The X-axis displays the range from 1 to the number of observation groups, sorted by the QC history reading's Analysed Date. Since grouping is in place, the sort is applied on the first analysed date within the group.

The X-axis label includes:

• 'First Date: ' + the date of the first analysis
• 'Last Date: ' + the date of the last analysis
• 'Target: ' + <set from the Target Value input variable>
• 'Lower Limit: ' + <set from the Upper Warning Limit input variable>
• 'Upper Limit: ' + <set from the Upper Failure Limit input variable>
• 'Mean: ' + <mean of all observations returned from the search>
• 'StdDev: ' + <standard deviation of all observations returned from the search>
• 'Observations: ' + <number of observation groups>
• 'Group Size: ' + <set from the Group Size input variable>.

The Y-axis displays the range from 0 to the standard deviation of the group.

The Y-axis label includes:

• 'Group Average StdDev' + <unit's Name for the related specification scheme version analyte's Unit Code>

Data Points

A point on the chart is calculated as:

Standard deviation of the group = square root of (sum of ((observations's value—mean value of the group) ^2 / (number of observations—1))

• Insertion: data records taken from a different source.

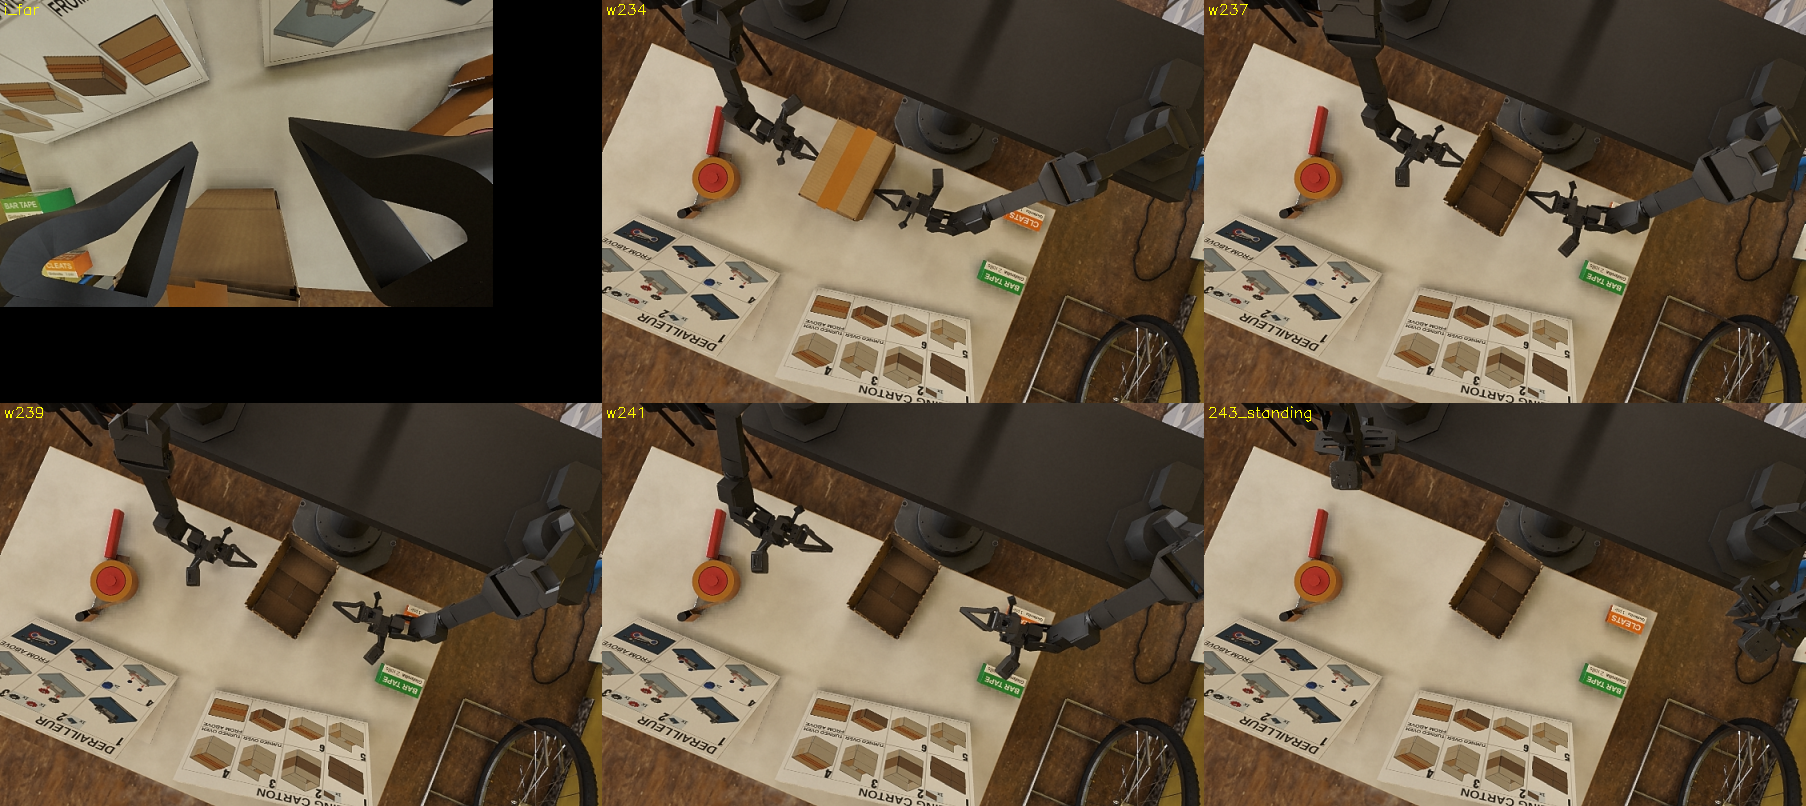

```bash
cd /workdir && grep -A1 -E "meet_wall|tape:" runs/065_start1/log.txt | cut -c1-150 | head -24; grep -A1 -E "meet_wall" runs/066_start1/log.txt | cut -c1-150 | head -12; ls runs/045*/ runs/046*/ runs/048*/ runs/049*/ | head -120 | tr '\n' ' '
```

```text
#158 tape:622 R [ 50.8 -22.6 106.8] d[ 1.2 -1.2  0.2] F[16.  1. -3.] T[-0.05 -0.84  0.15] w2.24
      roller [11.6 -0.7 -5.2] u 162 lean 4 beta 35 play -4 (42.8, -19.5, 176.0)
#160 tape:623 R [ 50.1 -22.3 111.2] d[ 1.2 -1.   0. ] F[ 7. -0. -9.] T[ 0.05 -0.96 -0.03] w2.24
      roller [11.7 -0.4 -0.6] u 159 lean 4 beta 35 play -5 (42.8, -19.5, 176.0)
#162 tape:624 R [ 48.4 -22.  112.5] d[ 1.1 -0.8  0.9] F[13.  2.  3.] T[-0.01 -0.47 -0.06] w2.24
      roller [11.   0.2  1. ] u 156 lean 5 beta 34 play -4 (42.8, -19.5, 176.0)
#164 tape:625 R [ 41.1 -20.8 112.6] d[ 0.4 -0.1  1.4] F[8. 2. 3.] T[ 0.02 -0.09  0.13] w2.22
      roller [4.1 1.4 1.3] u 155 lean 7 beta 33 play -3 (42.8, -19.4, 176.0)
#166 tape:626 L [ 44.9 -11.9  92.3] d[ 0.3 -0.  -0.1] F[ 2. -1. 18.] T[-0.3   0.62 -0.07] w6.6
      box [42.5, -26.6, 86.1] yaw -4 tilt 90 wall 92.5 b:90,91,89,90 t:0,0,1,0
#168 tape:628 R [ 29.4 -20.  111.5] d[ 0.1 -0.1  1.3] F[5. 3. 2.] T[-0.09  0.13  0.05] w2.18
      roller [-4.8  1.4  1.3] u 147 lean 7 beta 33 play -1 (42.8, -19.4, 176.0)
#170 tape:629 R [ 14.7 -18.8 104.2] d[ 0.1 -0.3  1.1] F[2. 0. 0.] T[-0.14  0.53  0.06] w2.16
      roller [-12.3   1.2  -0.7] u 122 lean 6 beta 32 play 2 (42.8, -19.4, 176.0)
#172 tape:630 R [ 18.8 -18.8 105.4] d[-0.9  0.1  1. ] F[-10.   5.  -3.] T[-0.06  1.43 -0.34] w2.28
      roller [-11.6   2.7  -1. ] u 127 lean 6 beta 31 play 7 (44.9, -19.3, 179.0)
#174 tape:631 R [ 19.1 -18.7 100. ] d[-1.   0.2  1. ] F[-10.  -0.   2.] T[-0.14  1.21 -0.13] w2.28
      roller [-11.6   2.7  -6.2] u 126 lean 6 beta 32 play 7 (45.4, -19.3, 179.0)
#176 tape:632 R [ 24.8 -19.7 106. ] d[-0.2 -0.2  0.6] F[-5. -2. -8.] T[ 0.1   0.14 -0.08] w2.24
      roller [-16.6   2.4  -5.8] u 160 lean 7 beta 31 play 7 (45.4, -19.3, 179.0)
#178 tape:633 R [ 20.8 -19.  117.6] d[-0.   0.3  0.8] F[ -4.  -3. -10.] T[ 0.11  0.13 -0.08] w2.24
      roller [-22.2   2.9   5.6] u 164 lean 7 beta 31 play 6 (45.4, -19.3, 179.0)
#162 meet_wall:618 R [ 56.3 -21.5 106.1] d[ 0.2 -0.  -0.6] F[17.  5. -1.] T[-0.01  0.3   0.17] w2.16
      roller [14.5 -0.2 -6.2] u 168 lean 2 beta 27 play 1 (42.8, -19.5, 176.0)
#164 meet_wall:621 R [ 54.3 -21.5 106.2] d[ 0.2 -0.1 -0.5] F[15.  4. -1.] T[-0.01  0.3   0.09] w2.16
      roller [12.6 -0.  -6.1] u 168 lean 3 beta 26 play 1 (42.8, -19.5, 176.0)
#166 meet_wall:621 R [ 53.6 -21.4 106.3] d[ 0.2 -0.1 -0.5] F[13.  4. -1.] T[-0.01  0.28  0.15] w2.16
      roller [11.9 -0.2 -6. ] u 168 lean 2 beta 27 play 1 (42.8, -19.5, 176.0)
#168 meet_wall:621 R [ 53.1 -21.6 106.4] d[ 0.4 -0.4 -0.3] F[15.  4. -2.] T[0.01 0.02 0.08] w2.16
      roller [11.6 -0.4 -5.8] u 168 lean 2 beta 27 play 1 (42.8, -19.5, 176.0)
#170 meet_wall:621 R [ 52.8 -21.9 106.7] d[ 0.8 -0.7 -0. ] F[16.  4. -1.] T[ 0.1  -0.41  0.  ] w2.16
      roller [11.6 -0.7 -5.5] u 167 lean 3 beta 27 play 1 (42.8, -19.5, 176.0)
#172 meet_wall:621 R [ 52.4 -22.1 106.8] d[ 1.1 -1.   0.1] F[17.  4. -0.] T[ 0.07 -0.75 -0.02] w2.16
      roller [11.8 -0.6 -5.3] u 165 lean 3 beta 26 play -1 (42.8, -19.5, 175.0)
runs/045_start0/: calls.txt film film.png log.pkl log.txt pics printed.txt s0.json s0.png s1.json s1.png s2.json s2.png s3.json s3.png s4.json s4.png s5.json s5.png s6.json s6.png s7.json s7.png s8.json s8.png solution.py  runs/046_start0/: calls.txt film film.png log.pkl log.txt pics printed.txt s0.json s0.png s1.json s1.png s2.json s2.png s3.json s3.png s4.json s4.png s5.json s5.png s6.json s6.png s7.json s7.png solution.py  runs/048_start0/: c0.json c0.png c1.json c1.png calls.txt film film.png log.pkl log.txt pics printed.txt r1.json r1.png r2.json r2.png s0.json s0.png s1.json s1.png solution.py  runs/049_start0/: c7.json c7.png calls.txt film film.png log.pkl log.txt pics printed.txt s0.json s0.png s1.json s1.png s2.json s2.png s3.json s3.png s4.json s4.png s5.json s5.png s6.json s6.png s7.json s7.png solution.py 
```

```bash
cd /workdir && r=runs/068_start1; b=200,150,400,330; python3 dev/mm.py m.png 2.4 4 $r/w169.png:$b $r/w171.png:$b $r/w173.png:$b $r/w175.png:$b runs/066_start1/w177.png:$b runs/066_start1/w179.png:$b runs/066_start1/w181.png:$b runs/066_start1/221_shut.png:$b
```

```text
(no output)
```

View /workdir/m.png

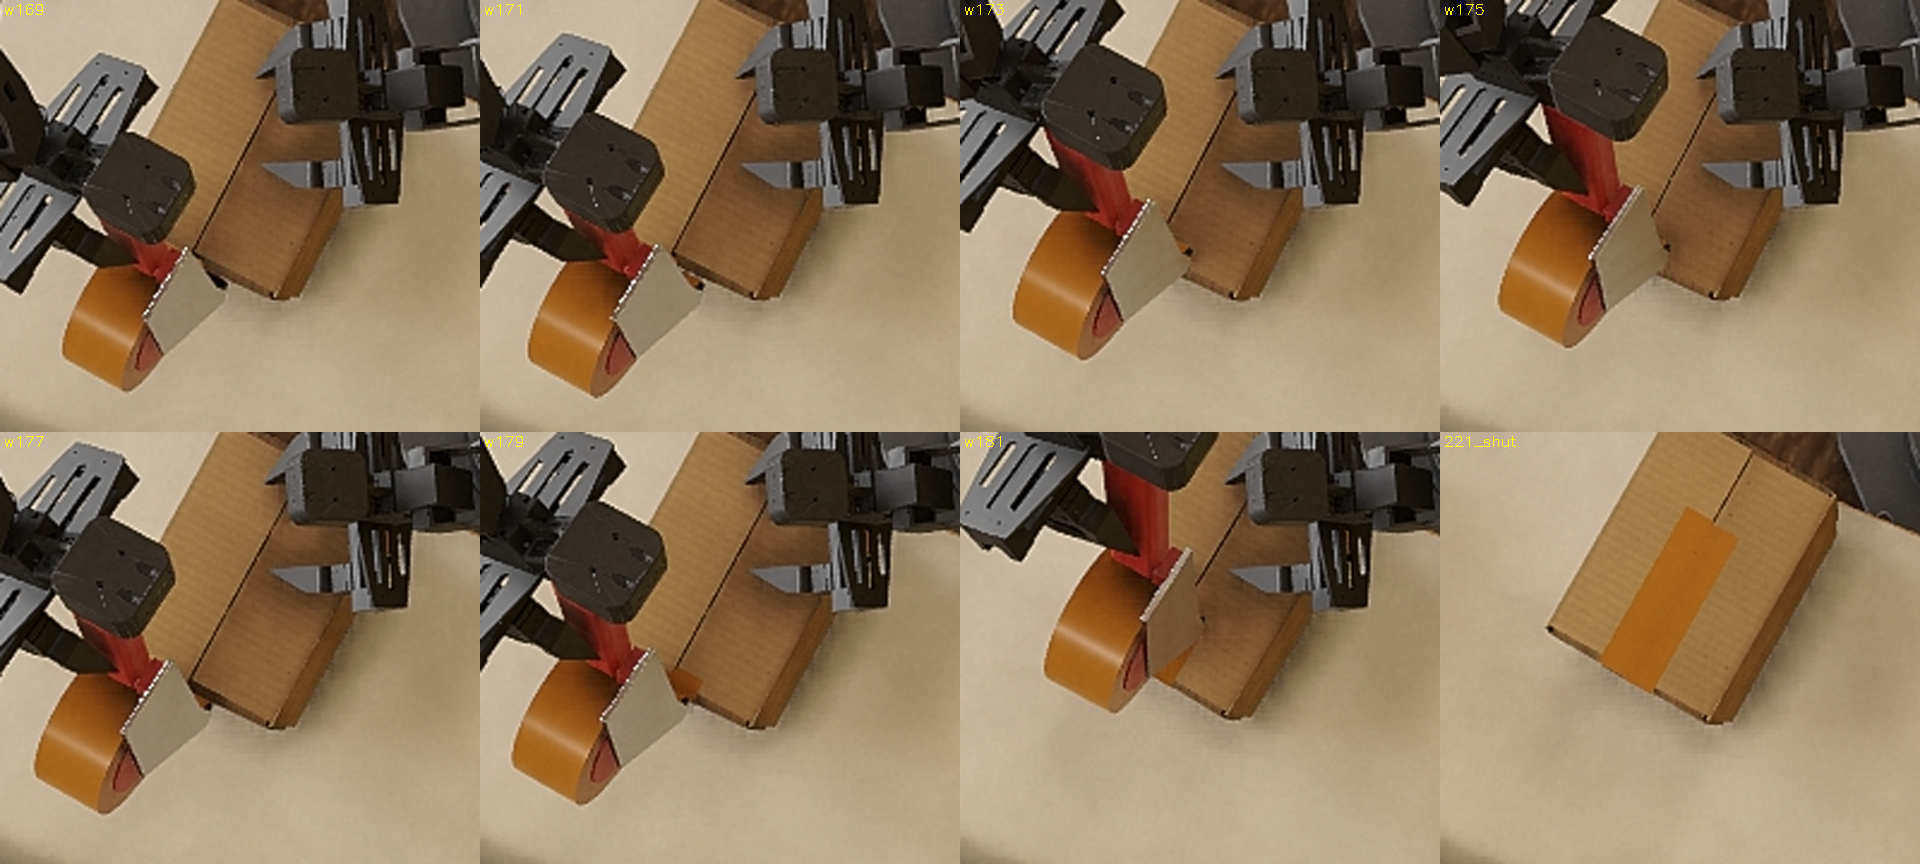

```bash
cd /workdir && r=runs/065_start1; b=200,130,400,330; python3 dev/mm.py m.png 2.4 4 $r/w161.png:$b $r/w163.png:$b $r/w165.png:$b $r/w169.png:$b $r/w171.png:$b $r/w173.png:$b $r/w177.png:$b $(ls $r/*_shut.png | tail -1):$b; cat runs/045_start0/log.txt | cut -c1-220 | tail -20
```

Target, Warning and Failure Lines

If no upper warning or failure limits are defined, the graph shows no warning and failure lines, and is shaded entirely green.

If an upper warning limit is defined, but an upper failure limit is not defined, the graph shows a warning line but no failure line, and is shaded green below the warning line and yellow above the warning line.

If an upper failure limit is defined, but an upper warning limit is not defined, the graph shows a failure line but no warning line, and is shaded green below the failure line and red above the failure line.

If upper warning and failure limits are defined, the graph shows warning and failure lines, and is shaded green below the warning line, yellow above the warning line and below the failure line, and red above the failure line.

The target line is given by the Target Value input variable.

The upper and lower warning lines are given by the Upper Warning Limit and Lower Warning Limit input variables, respectively.

Data Point Details

When the mouse pointer is hovered over a point on a standard deviation chart with a group size greater than 1, the following details are displayed:

• Observation group number
• Standard deviation of the group
• Standard name (or standard code if standard name is not defined)
• Creation date of the first QC history record in the group.